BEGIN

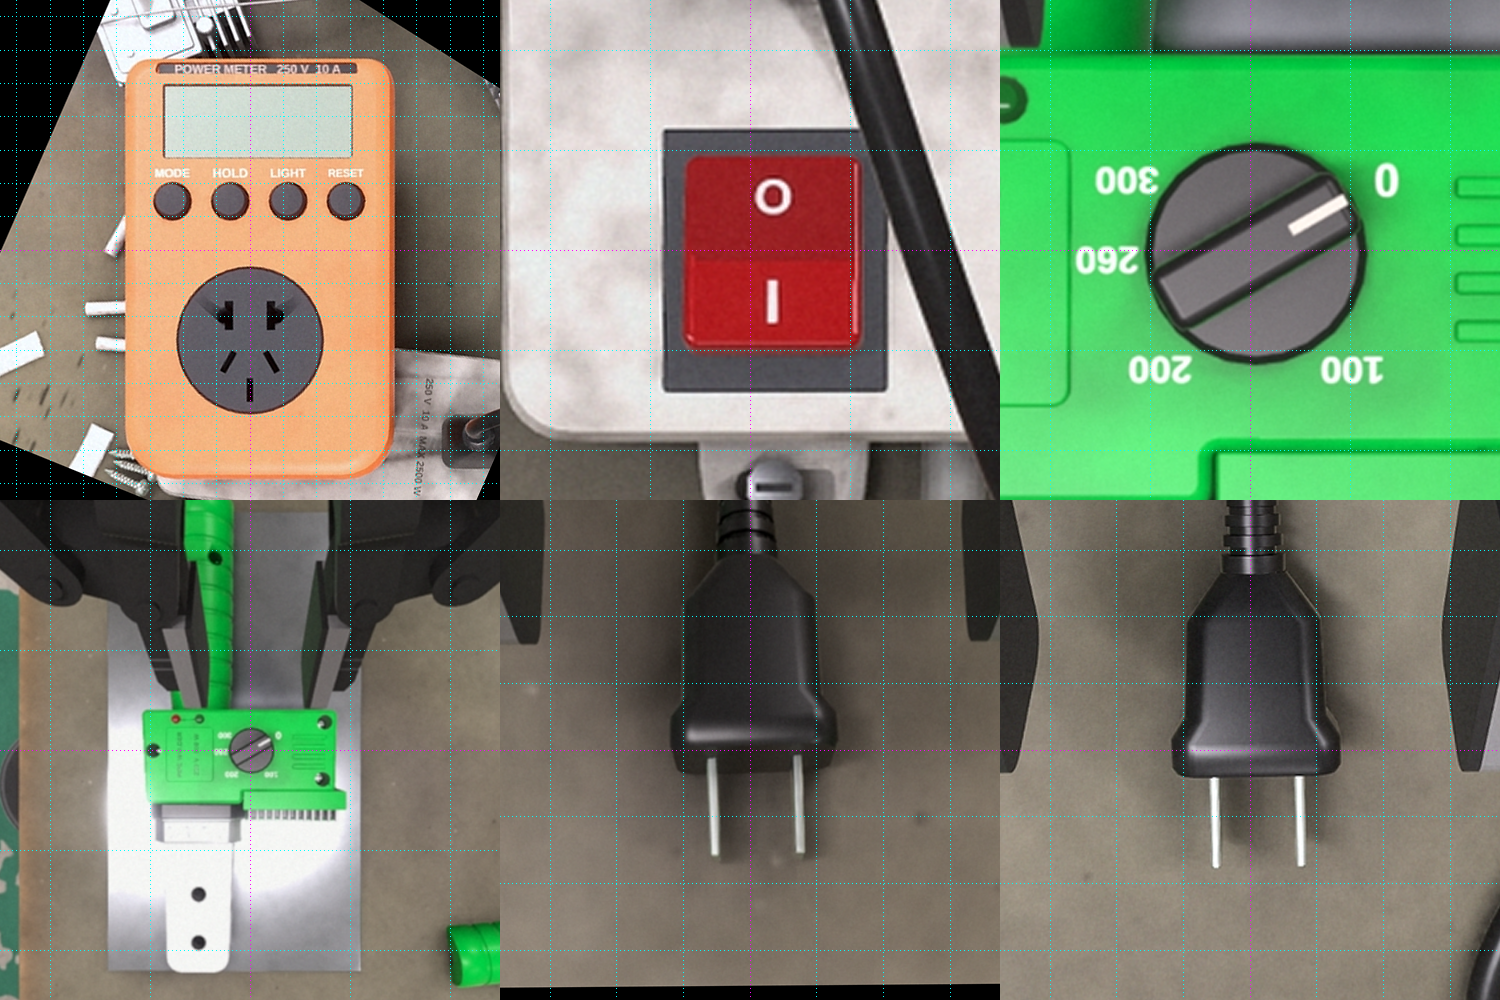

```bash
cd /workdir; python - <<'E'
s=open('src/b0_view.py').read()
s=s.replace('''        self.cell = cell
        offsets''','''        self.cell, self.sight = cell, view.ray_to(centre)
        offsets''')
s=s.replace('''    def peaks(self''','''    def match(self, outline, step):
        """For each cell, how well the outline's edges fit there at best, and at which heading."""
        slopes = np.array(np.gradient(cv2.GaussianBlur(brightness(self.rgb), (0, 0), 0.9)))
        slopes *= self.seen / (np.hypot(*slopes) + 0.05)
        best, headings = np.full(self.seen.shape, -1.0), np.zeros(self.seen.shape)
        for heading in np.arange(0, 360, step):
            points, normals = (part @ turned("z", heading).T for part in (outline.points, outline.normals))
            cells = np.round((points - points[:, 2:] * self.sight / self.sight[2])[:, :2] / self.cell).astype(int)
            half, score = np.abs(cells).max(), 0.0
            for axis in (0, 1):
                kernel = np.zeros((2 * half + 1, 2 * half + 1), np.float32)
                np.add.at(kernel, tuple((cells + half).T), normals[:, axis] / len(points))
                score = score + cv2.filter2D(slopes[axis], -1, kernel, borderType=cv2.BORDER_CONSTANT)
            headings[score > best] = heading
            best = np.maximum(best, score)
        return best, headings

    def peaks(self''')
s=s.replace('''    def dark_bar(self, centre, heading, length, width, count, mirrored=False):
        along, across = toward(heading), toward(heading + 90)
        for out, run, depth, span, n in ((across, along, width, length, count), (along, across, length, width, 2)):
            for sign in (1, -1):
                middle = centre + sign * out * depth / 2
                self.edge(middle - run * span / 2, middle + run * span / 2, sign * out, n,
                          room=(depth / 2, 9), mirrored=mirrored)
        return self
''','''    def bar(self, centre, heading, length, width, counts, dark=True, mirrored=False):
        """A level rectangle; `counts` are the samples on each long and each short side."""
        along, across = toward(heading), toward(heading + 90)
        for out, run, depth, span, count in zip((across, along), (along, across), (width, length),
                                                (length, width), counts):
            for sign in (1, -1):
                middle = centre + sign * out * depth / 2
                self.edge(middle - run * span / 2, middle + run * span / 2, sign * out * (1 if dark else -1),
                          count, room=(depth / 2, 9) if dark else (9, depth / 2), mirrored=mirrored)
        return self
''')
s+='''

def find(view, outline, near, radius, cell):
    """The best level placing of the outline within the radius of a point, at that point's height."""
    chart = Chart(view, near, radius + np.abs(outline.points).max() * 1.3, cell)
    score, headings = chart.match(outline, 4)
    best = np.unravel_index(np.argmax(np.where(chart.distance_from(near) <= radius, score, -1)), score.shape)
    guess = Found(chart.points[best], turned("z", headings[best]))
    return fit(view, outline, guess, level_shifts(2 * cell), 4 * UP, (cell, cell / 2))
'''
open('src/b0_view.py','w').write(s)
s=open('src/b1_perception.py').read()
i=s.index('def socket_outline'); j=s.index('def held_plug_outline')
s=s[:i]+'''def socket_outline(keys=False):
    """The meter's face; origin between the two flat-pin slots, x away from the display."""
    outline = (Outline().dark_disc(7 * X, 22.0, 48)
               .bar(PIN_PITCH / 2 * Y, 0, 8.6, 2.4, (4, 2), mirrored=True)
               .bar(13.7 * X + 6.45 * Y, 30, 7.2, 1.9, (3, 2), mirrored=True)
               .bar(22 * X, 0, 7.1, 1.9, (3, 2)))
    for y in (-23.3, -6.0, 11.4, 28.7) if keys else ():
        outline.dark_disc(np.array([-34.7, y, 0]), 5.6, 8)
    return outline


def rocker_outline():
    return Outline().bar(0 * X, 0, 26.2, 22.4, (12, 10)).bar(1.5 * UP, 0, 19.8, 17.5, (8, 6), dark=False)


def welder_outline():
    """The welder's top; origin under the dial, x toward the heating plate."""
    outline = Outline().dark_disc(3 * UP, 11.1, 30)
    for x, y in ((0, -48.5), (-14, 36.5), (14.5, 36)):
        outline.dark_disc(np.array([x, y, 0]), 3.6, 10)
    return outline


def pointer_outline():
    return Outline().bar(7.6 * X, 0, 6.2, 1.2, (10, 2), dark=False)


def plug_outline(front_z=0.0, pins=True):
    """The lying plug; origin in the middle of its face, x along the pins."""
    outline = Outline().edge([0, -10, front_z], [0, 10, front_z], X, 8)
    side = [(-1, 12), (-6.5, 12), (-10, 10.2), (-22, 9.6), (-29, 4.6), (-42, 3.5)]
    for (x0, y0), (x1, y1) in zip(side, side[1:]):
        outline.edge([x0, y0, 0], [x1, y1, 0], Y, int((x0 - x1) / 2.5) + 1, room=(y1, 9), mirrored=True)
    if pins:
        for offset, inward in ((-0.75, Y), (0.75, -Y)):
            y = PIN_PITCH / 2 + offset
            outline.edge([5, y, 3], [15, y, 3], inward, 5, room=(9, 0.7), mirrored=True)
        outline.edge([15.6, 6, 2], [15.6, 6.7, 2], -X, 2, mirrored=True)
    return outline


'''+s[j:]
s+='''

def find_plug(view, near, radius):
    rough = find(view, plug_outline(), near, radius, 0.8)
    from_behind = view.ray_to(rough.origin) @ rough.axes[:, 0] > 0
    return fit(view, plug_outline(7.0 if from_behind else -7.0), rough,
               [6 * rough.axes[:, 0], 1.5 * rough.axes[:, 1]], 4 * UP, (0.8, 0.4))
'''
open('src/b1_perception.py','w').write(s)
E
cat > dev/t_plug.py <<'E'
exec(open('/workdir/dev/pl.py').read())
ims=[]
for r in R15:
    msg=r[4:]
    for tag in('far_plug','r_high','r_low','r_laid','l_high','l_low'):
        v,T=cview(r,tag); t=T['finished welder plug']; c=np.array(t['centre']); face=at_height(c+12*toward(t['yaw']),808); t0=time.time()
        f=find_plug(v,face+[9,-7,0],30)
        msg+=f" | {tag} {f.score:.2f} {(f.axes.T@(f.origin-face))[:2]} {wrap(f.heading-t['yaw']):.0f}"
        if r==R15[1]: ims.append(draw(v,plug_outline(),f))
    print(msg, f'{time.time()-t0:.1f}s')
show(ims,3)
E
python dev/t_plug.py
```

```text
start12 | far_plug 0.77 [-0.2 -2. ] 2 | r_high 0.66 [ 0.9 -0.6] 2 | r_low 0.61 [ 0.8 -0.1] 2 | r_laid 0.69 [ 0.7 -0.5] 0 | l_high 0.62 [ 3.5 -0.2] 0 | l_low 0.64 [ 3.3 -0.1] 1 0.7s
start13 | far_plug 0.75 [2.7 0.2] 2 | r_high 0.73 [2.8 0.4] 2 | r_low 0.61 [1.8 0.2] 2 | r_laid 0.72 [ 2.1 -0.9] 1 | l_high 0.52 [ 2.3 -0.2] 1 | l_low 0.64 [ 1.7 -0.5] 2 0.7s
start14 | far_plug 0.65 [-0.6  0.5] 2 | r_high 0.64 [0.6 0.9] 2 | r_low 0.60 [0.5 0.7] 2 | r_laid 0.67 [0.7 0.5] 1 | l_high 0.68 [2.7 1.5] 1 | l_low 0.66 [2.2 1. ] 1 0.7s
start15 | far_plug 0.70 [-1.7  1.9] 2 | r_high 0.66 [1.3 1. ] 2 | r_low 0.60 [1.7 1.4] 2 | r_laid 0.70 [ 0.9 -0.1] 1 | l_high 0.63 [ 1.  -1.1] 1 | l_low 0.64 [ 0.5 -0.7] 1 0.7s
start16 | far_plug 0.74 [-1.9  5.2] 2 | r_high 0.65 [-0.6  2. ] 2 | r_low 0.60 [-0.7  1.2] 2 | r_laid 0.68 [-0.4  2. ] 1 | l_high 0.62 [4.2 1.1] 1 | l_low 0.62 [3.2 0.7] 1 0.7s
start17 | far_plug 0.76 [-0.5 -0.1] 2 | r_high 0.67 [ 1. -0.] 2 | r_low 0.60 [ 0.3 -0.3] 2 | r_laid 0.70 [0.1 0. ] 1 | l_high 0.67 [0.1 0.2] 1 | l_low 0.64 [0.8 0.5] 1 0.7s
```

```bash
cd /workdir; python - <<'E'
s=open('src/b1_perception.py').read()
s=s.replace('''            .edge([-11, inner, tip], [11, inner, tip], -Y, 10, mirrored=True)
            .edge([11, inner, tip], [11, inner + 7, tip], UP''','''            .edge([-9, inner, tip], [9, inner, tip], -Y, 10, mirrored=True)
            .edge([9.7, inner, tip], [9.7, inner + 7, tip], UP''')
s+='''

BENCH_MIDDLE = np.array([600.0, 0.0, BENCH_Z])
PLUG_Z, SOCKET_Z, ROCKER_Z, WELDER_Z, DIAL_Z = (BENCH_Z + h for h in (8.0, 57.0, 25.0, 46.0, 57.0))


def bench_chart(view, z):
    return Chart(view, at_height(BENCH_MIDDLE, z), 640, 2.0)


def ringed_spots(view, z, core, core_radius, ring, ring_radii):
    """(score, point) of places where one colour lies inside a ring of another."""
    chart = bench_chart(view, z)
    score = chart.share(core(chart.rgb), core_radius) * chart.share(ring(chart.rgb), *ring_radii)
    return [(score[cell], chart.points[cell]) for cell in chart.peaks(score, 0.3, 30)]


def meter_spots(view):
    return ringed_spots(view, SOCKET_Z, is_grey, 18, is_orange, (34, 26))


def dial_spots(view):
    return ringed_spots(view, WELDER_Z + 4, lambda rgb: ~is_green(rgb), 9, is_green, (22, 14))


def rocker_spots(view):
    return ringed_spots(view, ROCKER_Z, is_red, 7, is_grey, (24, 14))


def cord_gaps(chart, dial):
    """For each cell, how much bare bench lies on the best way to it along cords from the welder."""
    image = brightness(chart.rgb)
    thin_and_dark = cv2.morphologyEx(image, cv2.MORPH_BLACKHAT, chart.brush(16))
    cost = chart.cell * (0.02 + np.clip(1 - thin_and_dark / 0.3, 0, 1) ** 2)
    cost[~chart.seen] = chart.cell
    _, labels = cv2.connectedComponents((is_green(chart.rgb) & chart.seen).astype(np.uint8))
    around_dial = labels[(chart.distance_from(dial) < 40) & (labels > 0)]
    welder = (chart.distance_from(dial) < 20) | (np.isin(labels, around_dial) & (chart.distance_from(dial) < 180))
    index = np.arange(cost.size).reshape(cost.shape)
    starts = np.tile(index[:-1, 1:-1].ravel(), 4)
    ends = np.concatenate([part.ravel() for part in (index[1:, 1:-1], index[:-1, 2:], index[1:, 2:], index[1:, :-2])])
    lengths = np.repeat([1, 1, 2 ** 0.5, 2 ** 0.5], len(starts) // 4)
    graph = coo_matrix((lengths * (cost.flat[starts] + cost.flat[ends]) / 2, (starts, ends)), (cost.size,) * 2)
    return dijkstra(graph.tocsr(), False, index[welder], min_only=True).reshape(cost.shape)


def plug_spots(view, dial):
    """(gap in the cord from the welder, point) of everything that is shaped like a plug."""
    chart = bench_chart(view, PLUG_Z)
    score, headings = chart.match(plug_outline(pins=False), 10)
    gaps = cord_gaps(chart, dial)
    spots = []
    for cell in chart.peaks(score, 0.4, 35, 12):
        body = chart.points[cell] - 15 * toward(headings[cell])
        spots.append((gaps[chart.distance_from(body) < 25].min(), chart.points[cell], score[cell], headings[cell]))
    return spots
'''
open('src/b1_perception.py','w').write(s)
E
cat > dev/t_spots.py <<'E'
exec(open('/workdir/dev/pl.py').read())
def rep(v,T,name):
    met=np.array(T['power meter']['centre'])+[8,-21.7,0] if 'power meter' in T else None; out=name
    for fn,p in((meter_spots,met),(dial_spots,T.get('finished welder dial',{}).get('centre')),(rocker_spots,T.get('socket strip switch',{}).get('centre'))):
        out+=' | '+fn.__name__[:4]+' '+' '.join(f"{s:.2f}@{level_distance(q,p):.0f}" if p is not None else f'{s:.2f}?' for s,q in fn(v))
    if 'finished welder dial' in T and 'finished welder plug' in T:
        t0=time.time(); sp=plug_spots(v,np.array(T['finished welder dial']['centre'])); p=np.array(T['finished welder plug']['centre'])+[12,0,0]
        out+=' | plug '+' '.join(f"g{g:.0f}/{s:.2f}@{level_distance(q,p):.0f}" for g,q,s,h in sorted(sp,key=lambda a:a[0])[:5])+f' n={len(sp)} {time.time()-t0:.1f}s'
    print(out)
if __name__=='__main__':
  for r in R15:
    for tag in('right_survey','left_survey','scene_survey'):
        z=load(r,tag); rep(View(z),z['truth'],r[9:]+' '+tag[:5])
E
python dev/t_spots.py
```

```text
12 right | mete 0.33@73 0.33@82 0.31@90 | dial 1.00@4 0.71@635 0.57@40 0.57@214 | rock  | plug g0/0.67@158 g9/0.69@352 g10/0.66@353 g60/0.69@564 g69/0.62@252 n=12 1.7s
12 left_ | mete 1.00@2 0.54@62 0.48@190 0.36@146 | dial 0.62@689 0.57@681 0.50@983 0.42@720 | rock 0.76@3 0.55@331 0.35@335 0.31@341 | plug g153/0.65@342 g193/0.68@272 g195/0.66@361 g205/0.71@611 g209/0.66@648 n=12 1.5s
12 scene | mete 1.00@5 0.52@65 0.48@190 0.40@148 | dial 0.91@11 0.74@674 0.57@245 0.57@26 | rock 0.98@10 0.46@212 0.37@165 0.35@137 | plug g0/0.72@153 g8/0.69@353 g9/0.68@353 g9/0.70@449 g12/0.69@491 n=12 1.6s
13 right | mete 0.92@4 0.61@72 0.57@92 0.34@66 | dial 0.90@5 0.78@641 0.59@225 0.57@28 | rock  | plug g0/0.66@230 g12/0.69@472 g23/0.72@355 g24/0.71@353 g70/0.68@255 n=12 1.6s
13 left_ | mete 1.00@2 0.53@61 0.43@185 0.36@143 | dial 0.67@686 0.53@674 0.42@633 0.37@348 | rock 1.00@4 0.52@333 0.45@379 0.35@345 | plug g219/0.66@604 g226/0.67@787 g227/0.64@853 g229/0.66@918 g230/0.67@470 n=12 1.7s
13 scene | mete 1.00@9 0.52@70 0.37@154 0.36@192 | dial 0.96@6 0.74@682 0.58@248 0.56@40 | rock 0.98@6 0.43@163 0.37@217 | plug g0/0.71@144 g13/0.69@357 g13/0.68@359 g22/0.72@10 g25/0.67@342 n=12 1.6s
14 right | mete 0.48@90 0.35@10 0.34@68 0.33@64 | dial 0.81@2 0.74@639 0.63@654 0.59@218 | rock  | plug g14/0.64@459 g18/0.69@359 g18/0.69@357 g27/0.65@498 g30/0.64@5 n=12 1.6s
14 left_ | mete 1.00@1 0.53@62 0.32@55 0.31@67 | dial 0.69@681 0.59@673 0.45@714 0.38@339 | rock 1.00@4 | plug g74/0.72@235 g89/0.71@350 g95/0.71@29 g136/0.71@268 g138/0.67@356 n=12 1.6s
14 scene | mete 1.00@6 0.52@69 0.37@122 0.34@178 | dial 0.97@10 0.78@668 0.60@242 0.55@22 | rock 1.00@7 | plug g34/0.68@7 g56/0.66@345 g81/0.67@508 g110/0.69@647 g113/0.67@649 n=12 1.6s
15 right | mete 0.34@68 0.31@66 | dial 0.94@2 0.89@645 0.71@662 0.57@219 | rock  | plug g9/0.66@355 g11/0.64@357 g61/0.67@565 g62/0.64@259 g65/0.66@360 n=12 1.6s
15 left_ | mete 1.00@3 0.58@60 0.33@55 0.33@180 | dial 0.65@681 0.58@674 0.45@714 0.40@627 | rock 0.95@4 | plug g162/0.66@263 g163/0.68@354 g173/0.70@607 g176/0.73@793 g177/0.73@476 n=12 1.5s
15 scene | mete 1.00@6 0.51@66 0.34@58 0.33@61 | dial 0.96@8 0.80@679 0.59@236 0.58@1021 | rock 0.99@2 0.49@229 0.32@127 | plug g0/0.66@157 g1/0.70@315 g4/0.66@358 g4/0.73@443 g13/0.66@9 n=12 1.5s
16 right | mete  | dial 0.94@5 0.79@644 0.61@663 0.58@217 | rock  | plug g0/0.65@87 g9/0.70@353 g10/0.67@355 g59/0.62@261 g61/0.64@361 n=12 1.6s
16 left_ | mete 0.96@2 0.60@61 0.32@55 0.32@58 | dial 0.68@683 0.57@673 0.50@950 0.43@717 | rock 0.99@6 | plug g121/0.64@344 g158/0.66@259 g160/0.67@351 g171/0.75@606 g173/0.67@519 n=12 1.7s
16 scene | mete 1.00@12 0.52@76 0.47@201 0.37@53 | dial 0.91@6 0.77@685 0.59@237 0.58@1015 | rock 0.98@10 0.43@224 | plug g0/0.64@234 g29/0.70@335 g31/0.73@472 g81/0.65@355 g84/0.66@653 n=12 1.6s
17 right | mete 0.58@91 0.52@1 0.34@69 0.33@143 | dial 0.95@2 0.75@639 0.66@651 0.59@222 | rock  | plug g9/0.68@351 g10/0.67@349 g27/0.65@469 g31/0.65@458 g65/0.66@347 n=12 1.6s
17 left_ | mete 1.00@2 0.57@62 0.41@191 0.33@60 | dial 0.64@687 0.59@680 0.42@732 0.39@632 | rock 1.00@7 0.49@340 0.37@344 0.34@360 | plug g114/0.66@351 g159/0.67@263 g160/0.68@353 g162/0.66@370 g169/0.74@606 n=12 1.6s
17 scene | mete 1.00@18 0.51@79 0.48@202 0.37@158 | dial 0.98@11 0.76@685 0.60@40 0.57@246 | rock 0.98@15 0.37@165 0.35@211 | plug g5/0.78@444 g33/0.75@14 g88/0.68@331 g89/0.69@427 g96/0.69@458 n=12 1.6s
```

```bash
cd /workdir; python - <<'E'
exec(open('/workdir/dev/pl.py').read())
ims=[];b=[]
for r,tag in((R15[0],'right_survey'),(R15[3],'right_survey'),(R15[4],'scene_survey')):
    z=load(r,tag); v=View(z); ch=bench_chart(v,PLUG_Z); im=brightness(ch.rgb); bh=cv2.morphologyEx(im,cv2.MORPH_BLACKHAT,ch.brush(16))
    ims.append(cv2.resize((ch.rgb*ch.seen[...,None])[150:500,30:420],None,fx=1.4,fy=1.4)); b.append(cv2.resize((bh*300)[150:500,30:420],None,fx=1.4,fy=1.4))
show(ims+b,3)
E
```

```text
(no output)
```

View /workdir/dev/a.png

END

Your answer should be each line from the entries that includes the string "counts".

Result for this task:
''','''    def bar(self, centre, heading, length, width, counts, dark=True, mirrored=False):
        """A level rectangle; `counts` are the samples on each long and each short side."""
                                                (length, width), counts):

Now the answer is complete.